Se desarrolló y validó un método analítico para la determinación cuantitativa de bacitracina zinc al 15 por ciento y bacitracina metilen disalicilato al 11 por ciento, por el método de cilindro en placa (difusión en agar), con el fin de ser usado en el control de calidad de las materias primas y productos farmacéuticos. Se evaluaron los parámetros de especificidad, selectividad, linealidad del sistema, y del método, exactitud, límite de cuantificación y precisión. Mediante el diseño experimental y la evaluación estadística de los resultados, se demostró que el método analítico es específico, selectivo, lineal, preciso (CV< 5 por ciento) y exacto (sesgo< 3 por ciento, Gexp< Gtab y t exp< t tab) en el intervalo de las concentraciones estudiadas. El límite de cuantificación y de detección fue de 0,02 y 0,005 UI/mL respectivamente. Las características de desempeño analítico cumplen con los requisitos para la aplicación analítica propuesta.

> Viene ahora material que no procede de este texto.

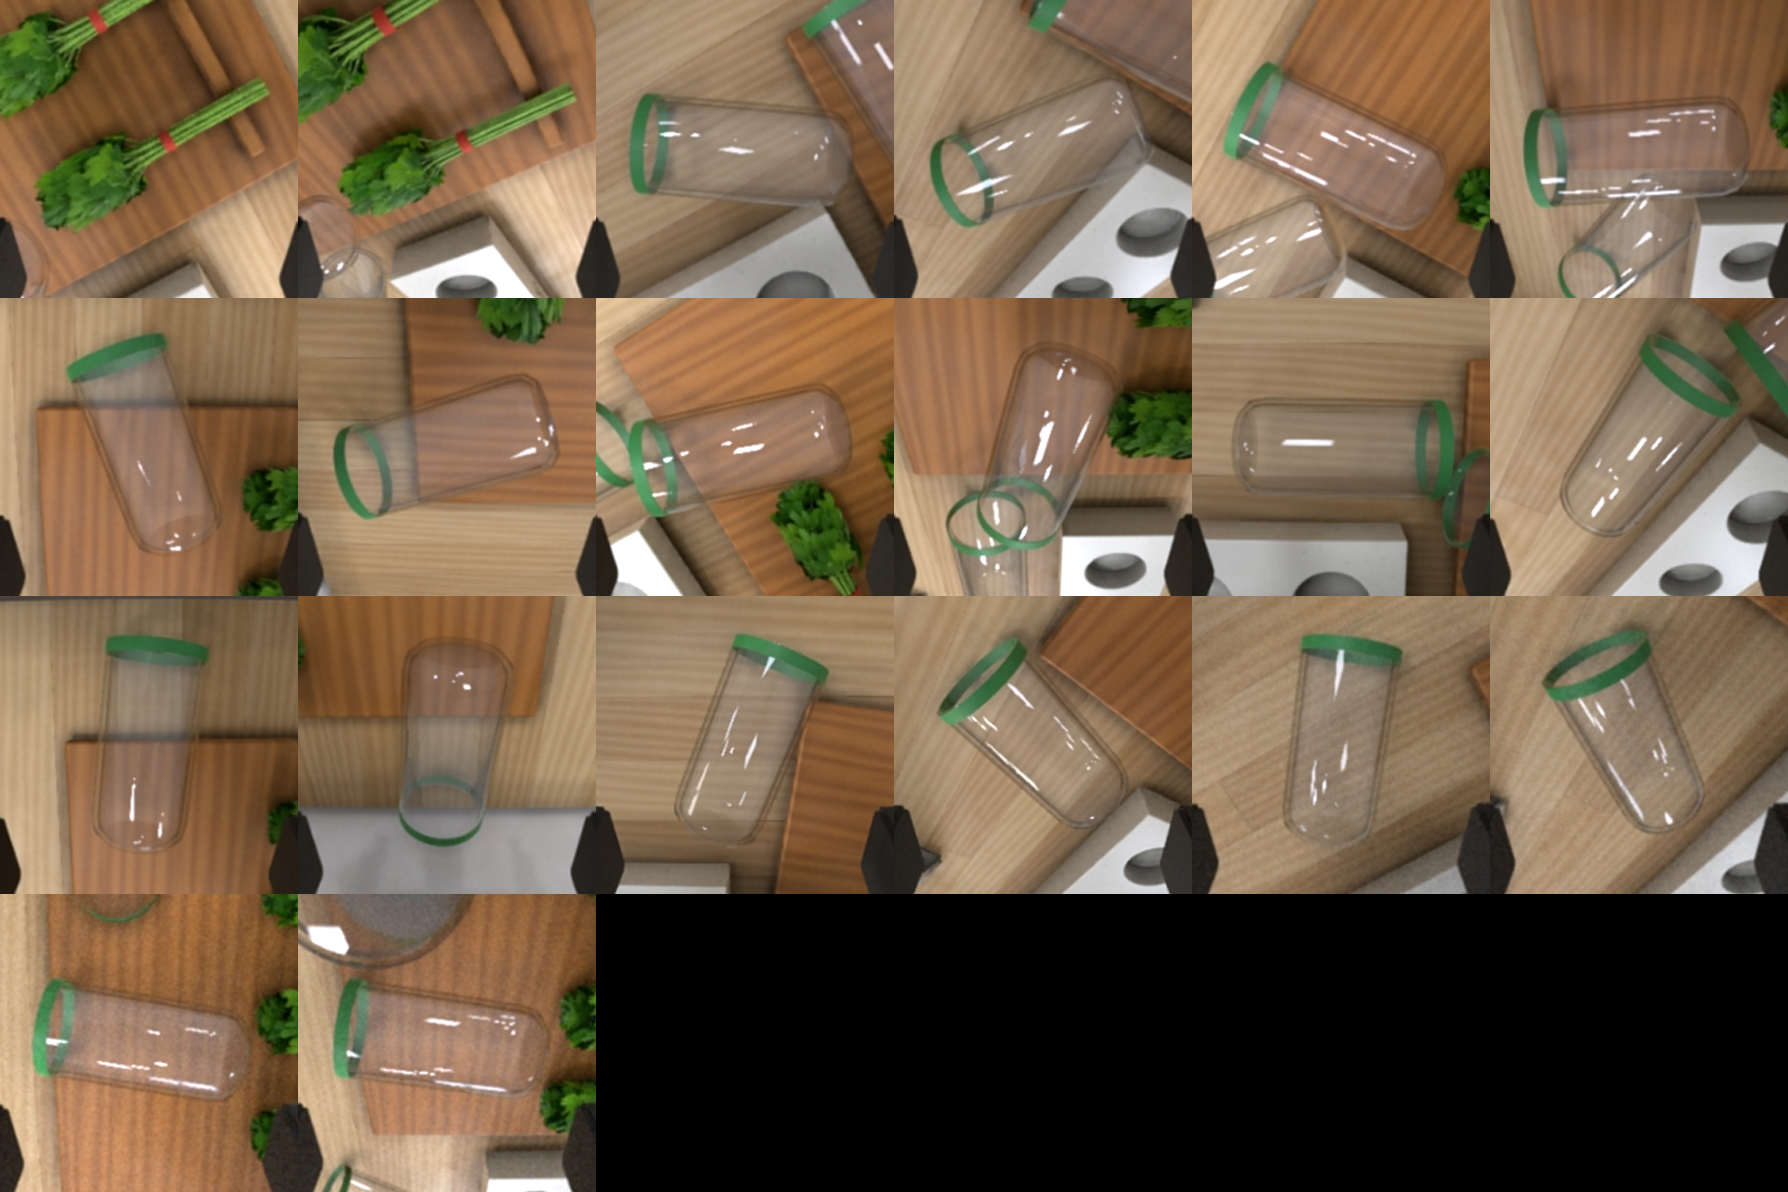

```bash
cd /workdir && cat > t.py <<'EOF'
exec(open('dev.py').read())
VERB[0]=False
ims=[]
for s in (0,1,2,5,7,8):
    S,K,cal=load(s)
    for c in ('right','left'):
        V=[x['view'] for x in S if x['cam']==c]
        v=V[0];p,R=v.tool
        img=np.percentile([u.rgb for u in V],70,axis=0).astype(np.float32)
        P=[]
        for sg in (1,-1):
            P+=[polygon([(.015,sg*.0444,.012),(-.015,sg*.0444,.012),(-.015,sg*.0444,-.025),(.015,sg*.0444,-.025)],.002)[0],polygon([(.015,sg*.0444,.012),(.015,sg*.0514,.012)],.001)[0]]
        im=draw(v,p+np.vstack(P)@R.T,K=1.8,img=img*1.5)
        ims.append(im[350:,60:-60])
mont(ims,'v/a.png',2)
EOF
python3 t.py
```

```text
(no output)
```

An analytical method was developed and validated for quantitative determination of 15 percent zinc bacitracine and 11 percent disalicylate methylene-bacitracine by the plate-cylinder method (agar diffusion) to be used in quality control of raw products and pharmaceutical products. Specificity, selectivity, system and method linearity, accuracy, quantification and precision parameters were assessed. By the experimental design and the statistic evaluation of results, it was demonstrated that the analytical method is specific, selective, linear, precise (CV< 5 percent) and exact (bias < 3 percent, Gexp< Gtab< t exp< t tab) during the study concentrations. The quantification and detection limit was of 0.02 and 0.005 Ul/mL, respectively. The analytical performance characteristics fulfill the requirement for the proposal analytical implementation.